Sixty-three (82%) of the 77 SLE patients had nephritis. The prevalence of antiphospholipid syndrome (APS) was 10% (8 patients), positive aCL (IgG) was 26% (20 patients) and positive LA was 26% (20 patients). The receiver operating characteristic (ROC) method was applied to assess the significance of aCL in both nephritis and non-nephritis groups. Area under the ROC curve was 0.538 (95%CI 0.312-0.765), a cutoff value of 20.5 GPL had a sensitivity of 75% and a specificity of 53%. In univariate analysis, neither positivity for anticardiolipin antibody nor lupus anticoagulant was associated with lupus nephritis. Analyzed in only the lupus nephritis group, LA-positive lupus nephritis patients had higher systolic blood pressure (SBP) (133.7 vs 121.9 mmHg, p = 0.005), lower platelet count (209.8 vs 264.4 x 10(3)/microL, p = 0.02) and higher 24-hr urine protein excretion (2.6 vs 1.4 g, p = 0.02) than LA-negative lupus nephritis patients. Serum creatinine was higher in LA-positive lupus nephritis than LA-negative (233.0 vs 94.9 micromol/L), but did not reach statistical significance.
APA are frequently seen in SLE patients, but not associated with lupus nephritis. However lupus anticoagulant tends to associate with lupus nephritis. Detection of LA in lupus nephritis patients could identify patients who had increased risk to develop bad renal outcomes (elevated SBP and 24-hr urine protein excretion).
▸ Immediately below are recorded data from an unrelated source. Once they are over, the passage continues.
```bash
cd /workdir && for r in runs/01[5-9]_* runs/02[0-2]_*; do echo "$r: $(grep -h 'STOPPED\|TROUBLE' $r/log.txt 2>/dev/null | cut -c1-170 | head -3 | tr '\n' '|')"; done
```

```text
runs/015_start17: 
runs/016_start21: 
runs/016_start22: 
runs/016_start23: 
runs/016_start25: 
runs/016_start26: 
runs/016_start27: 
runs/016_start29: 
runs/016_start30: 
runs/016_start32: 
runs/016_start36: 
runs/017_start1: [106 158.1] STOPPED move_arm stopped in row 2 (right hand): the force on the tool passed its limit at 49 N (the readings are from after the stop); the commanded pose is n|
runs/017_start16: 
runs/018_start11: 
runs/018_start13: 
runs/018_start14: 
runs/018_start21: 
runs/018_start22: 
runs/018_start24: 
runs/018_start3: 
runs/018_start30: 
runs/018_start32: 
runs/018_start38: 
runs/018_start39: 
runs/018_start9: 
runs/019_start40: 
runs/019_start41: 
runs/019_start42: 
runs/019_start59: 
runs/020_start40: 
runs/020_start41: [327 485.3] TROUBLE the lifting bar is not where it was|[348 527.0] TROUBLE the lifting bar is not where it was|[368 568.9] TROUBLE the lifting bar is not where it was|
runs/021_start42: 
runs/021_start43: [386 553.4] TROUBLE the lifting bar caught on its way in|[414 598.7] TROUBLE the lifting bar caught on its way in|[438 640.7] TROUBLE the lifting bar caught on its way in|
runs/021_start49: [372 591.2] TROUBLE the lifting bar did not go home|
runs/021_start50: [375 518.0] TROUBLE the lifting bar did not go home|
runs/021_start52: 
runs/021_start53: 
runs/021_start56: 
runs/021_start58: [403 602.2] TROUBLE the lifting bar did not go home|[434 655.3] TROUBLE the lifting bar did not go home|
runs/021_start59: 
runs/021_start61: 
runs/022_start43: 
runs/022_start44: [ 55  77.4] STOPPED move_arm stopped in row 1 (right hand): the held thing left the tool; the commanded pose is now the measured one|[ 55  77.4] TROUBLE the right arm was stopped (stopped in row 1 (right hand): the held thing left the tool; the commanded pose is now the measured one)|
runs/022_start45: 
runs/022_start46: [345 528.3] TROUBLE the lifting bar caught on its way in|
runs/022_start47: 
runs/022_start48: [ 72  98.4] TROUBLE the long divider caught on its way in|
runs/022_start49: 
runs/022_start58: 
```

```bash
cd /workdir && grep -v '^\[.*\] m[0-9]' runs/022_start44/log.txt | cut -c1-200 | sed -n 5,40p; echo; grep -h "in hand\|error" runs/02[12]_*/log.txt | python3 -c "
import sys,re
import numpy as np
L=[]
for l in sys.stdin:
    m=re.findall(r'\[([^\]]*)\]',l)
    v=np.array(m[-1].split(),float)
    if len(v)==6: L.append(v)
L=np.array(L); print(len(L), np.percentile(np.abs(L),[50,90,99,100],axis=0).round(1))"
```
一些自身抗体与狼疮性肾炎相关,但抗磷脂抗体(APA)的作用存在争议。
本研究旨在通过比较有肾炎和无肾炎的系统性红斑狼疮1(SLE)患者的人口统计学特征以及抗心磷脂抗体(aCL)和狼疮抗凝物(LA)的存在情况,探讨APA的作用。
在一家三级中心对77例SLE患者进行了横断面研究。所有患者于2002年6月至2003年12月期间就诊于我们的肾脏或风湿病诊所。
77例SLE患者中有63例(82%)患有肾炎。抗磷脂综合征(APS)的患病率为10%(8例患者),aCL(IgG)阳性率为26%(20例患者),LA阳性率为26%(20例患者)。采用受试者工作特征(ROC)方法评估aCL在肾炎组和非肾炎组中的意义。ROC曲线下面积为0.538(95%CI 0.312 - 0.765),临界值20.5 GPL时,敏感性为75%,特异性为53%。在单因素分析中,抗心磷脂抗体阳性和狼疮抗凝物阳性均与狼疮性肾炎无关。仅在狼疮性肾炎组中分析,LA阳性的狼疮性肾炎患者收缩压(SBP)较高(133.7 vs 121.9 mmHg,p = 0.005),血小板计数较低(209.8 vs 264.4×10³/μL,p = 0.02),24小时尿蛋白排泄量较高(2.6 vs 1.4 g,p = 0.02),高于LA阴性的狼疮性肾炎患者。LA阳性的狼疮性肾炎患者血清肌酐高于LA阴性患者(233.0 vs 94.9 μmol/L),但未达到统计学意义。
APA在SLE患者中常见,但与狼疮性肾炎无关。然而,狼疮抗凝物倾向于与狼疮性肾炎相关。检测狼疮性肾炎患者的LA可识别出发生不良肾脏结局(SBP升高和24小时尿蛋白排泄增加)风险增加的患者。